Encaminhamento da demanda para a rede socioassistencial Solicitações de benefícios

Inscrição em cursos

Realização de visitas domiciliares Agente Social CRAS 1 Acolhimento Escuta qualificada Prestação de informações Abertura e preenchimento de prontuários

Figura 8: Atividades relatadas pela agente social do CRAS 1 Fonte: Elaboração própria

Como demonstrado, nem todas as demandas que chegam ao CRAS são resolvidas no âmbito desse equipamento público. Algumas são encaminhadas para outras organizações da rede socioassistencial; outras, como no caso das pessoas que apenas precisam de informação ou de inscrição em cursos, são resolvidas no momento do atendimento. De todas essas possibilidades de ação, destaca-se a de encaminhamento da demanda para um dos especialistas em assistência social, pois é ela que desencadeará o trabalho mais próximo dos profissionais do CRAS com a família ou com o usuário.

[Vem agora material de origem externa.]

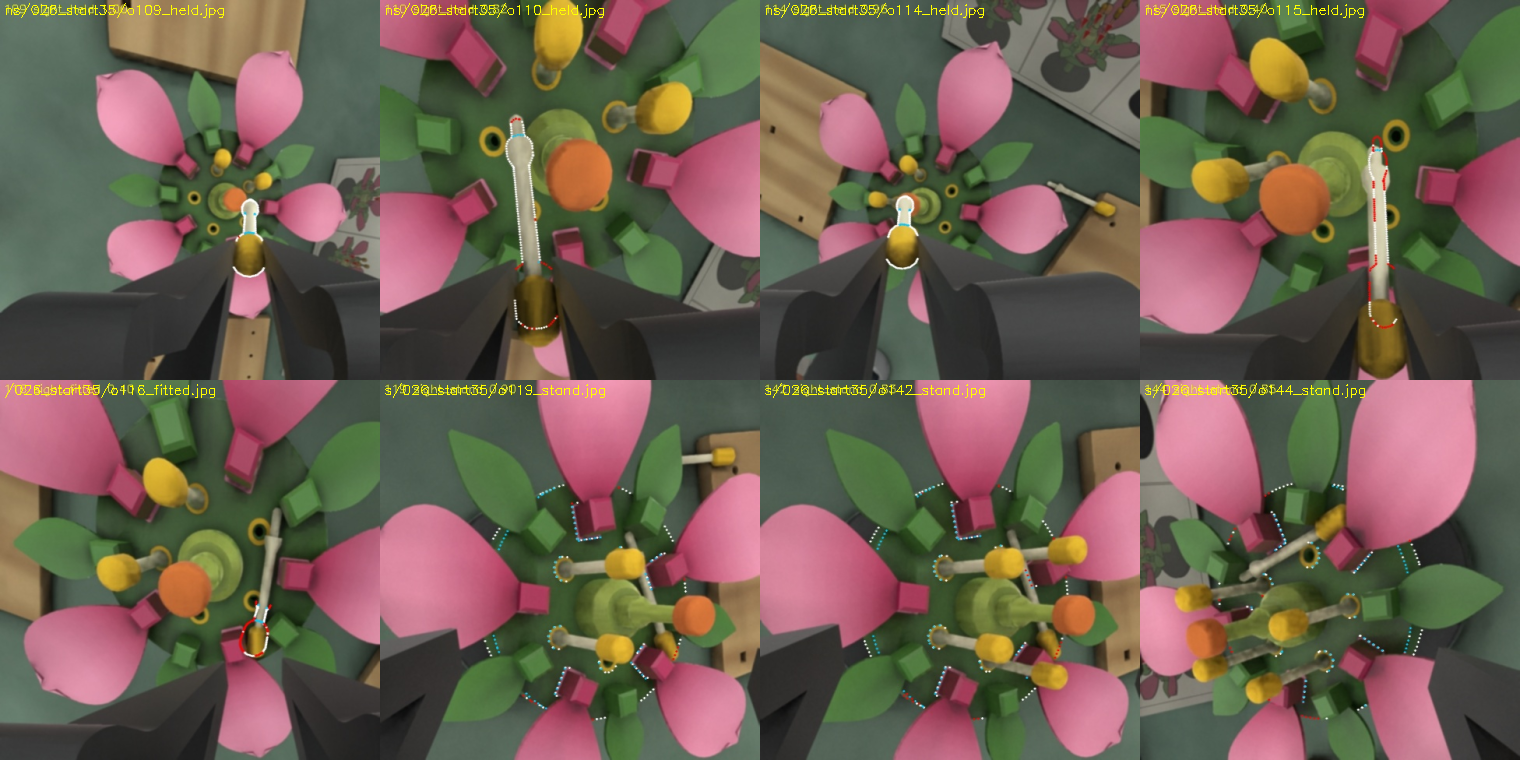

Uma vez que a demanda é encaminhada ao especialista, o que acontece? No caso do CRAS 1, foi entrevistada apenas uma especialista, que atua como assistente social. A entrevistada relatou de forma sistemática suas atividades: acolhimento, realização de atendimentos individualizados a partir da demanda espontânea que chega ao CRAS, que pode gerar atividades de acompanhamento ou não; realização de atendimentos em grupo, em que é responsável pelo planejamento, pela execução e pela avaliação do trabalho realizado; e mapeamento e articulação da rede socioassistencial do território. Em relação a esta última atividade, esclarece: “essa questão da rede não é só feita pelo coordenador porque a gente também tá ali, todo dia ligando, todo dia encaminhando pra algum lugar, fazendo esses contatos, isso também é mapeamento e articulação da rede”. A figura a seguir ilustra as atividades relatadas pela assistente social do CRAS 1:

Acolhimento

Atendimentos individualizados Acompanhamentos

Atendimentos em grupo

Mapeamento e a articulação da rede socioassistencial do território Demandas Assistente

Social CRAS 1

Figura 9: Atividades relatadas pela assistente social do CRAS 1 Fonte: Elaboração própria

As atividades de atendimento se diferenciam das de acompanhamento, visto que estas constituem atividades contínuas, de mediações periódicas, enquanto aquelas podem ou não estar inseridas dentro de atividades de acompanhamento. Os atendimentos podem ser realizados de forma pontual – participação em uma oficina, por exemplo -, sem estar vinculado a um acompanhamento periódico para avaliação de sua situação.

A assistente social do CRAS 1 também comentou de atividades de busca ativa: “desde o ano passado, com a questão do Busca Ativa do DF Sem Miséria, a gente vai em pelo menos duas escolas por mês”. Nessas ocasiões, apresenta-se o CRAS, fala-se sobre sua importância e apresentam-se os serviços oferecidos, de forma a estimular a demanda pelos benefícios e serviços oferecidos pelo CRAS. Também comentou de atividades relacionadas ao fortalecimento e consolidação do papel do CRAS frente aos outros órgãos da rede socioassistencial, visando diminuir o número de encaminhamentos que são feitos de maneira equivocada, tanto pelo CRAS para outros órgãos quanto de outros órgãos para o CRAS. Com essas atividades de alinhamento com a rede, “o CRAS acaba sendo referência34 e contrarreferência35, mas de forma muito mais positiva”. Essas atividades de alinhamento da demanda, tanto em relação à sociedade quanto em relação à rede, são importantes no sentido de definir o papel do CRAS e de delinear o desenho do PAIF, amadurecendo a concepção da nova política de assistência social nesse território.

34 Referência é o encaminhamento dos casos mais complexos que chegam ao CRAS para os órgãos da rede socioassistencial especializados.

35 Contrarreferência é o encaminhamento de casos para o CRAS por parte de órgãos da proteção social especial, para que sejam inseridos em programas, projetos, serviços e benefícios da proteção básica.